O Ministério Público do Estado do Rio de Janeiro (MPRJ), através do Grupo de Atuação Especial de Combate ao Crime Organizado (GAECO/MPRJ), com o apoio da Coordenadoria de Segurança e Inteligência (CSI/MPRJ) e da Corregedoria Geral da Justiça do Estado do Rio, realiza nesta sexta-feira a operação “Registro Paralelo”, para prender o tabelião titular do Ofício Único de Búzios e um advogado, integrantes de um grupo responsável pela prática de crimes de concussão e lavagem de dinheiro envolvendo o Ofício Único de Armação dos Búzios. A investigação teve início a partir de expediente encaminhado pela Corregedoria da Justiça noticiando diversas irregularidades cometidas pelo tabelião Albert Danan, titular do Ofício Único de Búzios, o qual contaria com a intermediação do advogado Allan Vinicius Almeida Queiroz para a prática dos crimes. Albert Danan não foi localizado e continua foragido.

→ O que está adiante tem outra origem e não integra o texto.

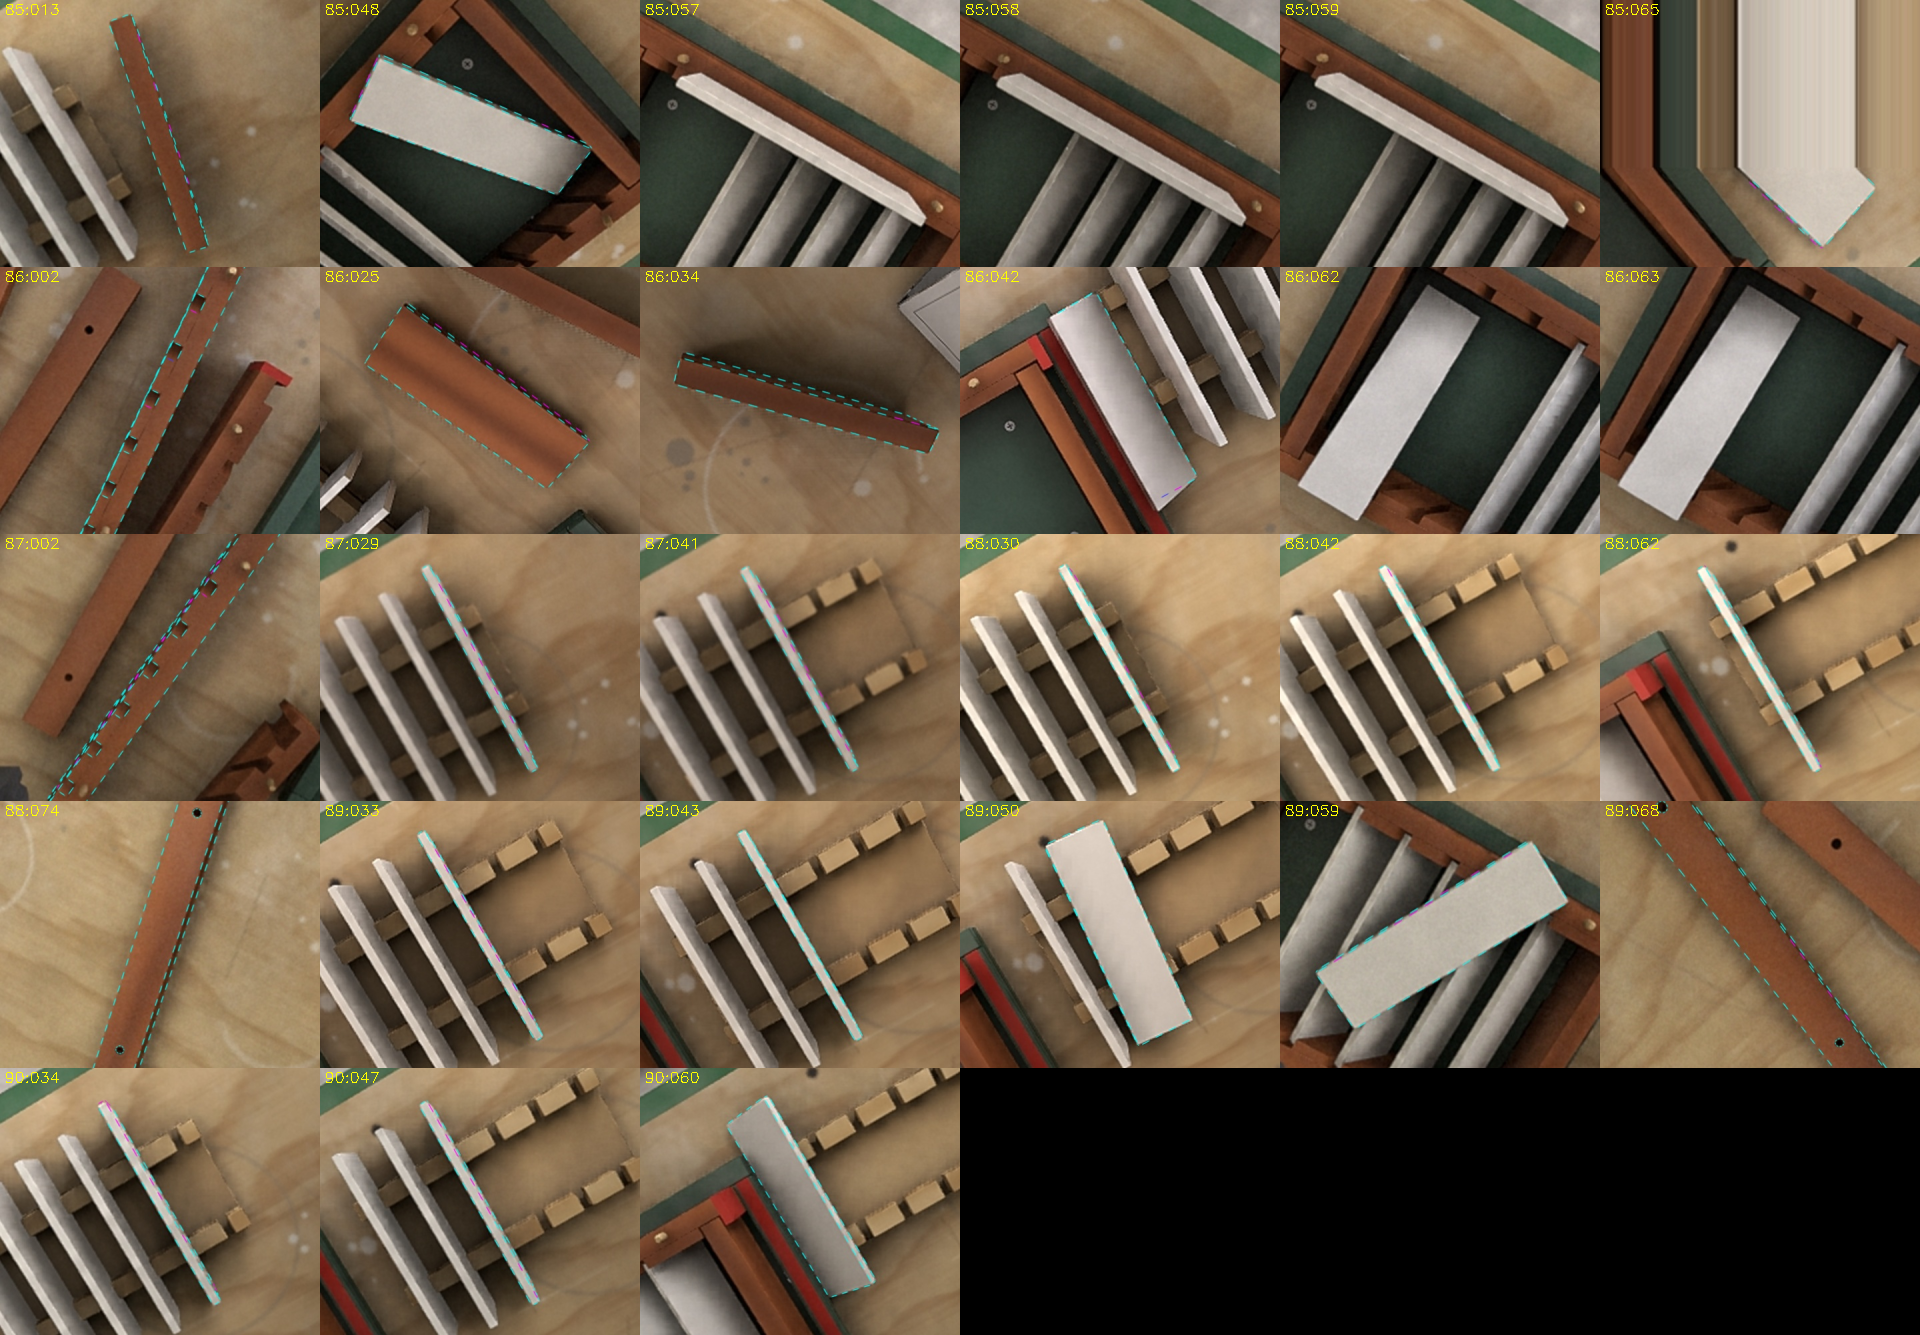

De acordo com o que foi apurado, as partes que tentavam regularizar seus imóveis em Armação dos Búzios se deparavam com inúmeras exigências indevidas formuladas pelo tabelião. Assim, em diversas ocasiões, o titular do Ofício Único de Búzios exigia das partes a contratação do advogado Allan Vinicius, o qual, de acordo com o alegado por ele, seria o único capaz de cumprir o que era exigido. Em seguida, o advogado, sob a orientação do tabelião Albert Danan, cobrava dos clientes os valores de honorários, exigindo, em certas ocasiões, parte de terrenos como contraprestação dos serviços prestados.

Após o cumprimento de medidas cautelares de interceptação telefônica, quebra de sigilo de dados fiscais e busca e apreensão, ficou comprovado que tais valores e bens tinham por destinatários todos os integrantes do esquema, inclusive o próprio tabelião Albert Danan, imputado como líder. Além do tabelião e do advogado Allan Vinicius, também foram denunciados a advogada Rita de Cássia Almeida Queiroz (irmã de Allan Vinicius e responsável por lavar dinheiro da organização, colocando parte dos bens obtidos em seu nome) e um despachante.

Os denunciados irão responder, junto à 1ª Vara Criminal de Armação dos Búzios, pelos crimes concussão e lavagem de dinheiro, dentre outras imputações.

Fonte: "MPRJ"

ATUALIZAÇÃO: 28/05/2020, às 16:25 horas

Equivocadamente eu informei que o advogado Allan Vinicius era Procurador-Geral da Câmara de Búzios. Ele já exerceu o cargo, mas atualmente era Sub-Procurador, cargo do qual foi exonerado no dia 25 (BO 1.076, de 27/05/2020).